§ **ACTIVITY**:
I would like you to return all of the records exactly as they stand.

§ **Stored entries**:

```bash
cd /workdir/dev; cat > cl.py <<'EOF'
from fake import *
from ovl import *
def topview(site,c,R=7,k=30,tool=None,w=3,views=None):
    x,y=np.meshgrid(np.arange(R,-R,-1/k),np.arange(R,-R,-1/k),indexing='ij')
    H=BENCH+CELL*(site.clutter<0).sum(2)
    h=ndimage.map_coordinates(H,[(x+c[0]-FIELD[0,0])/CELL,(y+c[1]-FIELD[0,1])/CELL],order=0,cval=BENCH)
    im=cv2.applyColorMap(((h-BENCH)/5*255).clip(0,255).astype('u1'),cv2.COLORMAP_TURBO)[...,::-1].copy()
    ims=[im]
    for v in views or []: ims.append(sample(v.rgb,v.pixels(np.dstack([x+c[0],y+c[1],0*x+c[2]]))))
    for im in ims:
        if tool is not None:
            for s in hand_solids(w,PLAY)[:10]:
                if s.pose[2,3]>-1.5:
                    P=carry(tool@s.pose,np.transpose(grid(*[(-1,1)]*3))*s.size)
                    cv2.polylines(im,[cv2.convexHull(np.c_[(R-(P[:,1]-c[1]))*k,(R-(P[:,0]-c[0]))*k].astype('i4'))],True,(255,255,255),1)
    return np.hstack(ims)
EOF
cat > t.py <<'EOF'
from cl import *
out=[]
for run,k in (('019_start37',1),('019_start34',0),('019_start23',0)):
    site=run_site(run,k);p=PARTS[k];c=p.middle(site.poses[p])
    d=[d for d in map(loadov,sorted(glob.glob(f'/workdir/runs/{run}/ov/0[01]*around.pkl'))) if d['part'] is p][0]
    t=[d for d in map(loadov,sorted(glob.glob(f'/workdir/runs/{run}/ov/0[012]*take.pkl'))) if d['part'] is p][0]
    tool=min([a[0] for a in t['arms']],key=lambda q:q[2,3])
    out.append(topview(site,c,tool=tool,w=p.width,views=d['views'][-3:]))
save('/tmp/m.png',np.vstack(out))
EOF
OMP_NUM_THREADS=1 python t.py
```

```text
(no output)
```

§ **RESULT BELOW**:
```bash
cd /workdir/dev; cat > cl.py <<'EOF'
from fake import *
from ovl import *
def topview(site,c,R=7,k=30,tool=None,w=3,views=None):
    x,y=np.meshgrid(np.arange(R,-R,-1/k),np.arange(R,-R,-1/k),indexing='ij')
    H=BENCH+CELL*(site.clutter<0).sum(2)
    h=ndimage.map_coordinates(H,[(x+c[0]-FIELD[0,0])/CELL,(y+c[1]-FIELD[0,1])/CELL],order=0,cval=BENCH)
    im=cv2.applyColorMap(((h-BENCH)/5*255).clip(0,255).astype('u1'),cv2.COLORMAP_TURBO)[...,::-1].copy()
    ims=[im]
    for v in views or []: ims.append(sample(v.rgb,v.pixels(np.dstack([x+c[0],y+c[1],0*x+c[2]]))))
    for im in ims:
        if tool is not None:
            for s in hand_solids(w,PLAY)[:10]:
                if s.pose[2,3]>-1.5:
                    P=carry(tool@s.pose,np.transpose(grid(*[(-1,1)]*3))*s.size)
                    cv2.polylines(im,[cv2.convexHull(np.c_[(R-(P[:,1]-c[1]))*k,(R-(P[:,0]-c[0]))*k].astype('i4'))],True,(255,255,255),1)
    return np.hstack(ims)
EOF
cat > t.py <<'EOF'
from cl import *
out=[]
for run,k in (('019_start37',1),('019_start34',0),('019_start23',0)):
    site=run_site(run,k);p=PARTS[k];c=p.middle(site.poses[p])
    d=[d for d in map(loadov,sorted(glob.glob(f'/workdir/runs/{run}/ov/0[01]*around.pkl'))) if d['part'] is p][0]
    t=[d for d in map(loadov,sorted(glob.glob(f'/workdir/runs/{run}/ov/0[012]*take.pkl'))) if d['part'] is p][0]
    tool=min([a[0] for a in t['arms']],key=lambda q:q[2,3])
    out.append(topview(site,c,tool=tool,w=p.width,views=d['views'][-3:]))
save('/tmp/m.png',np.vstack(out))
EOF
OMP_NUM_THREADS=1 python t.py
```

```text
(no output)
```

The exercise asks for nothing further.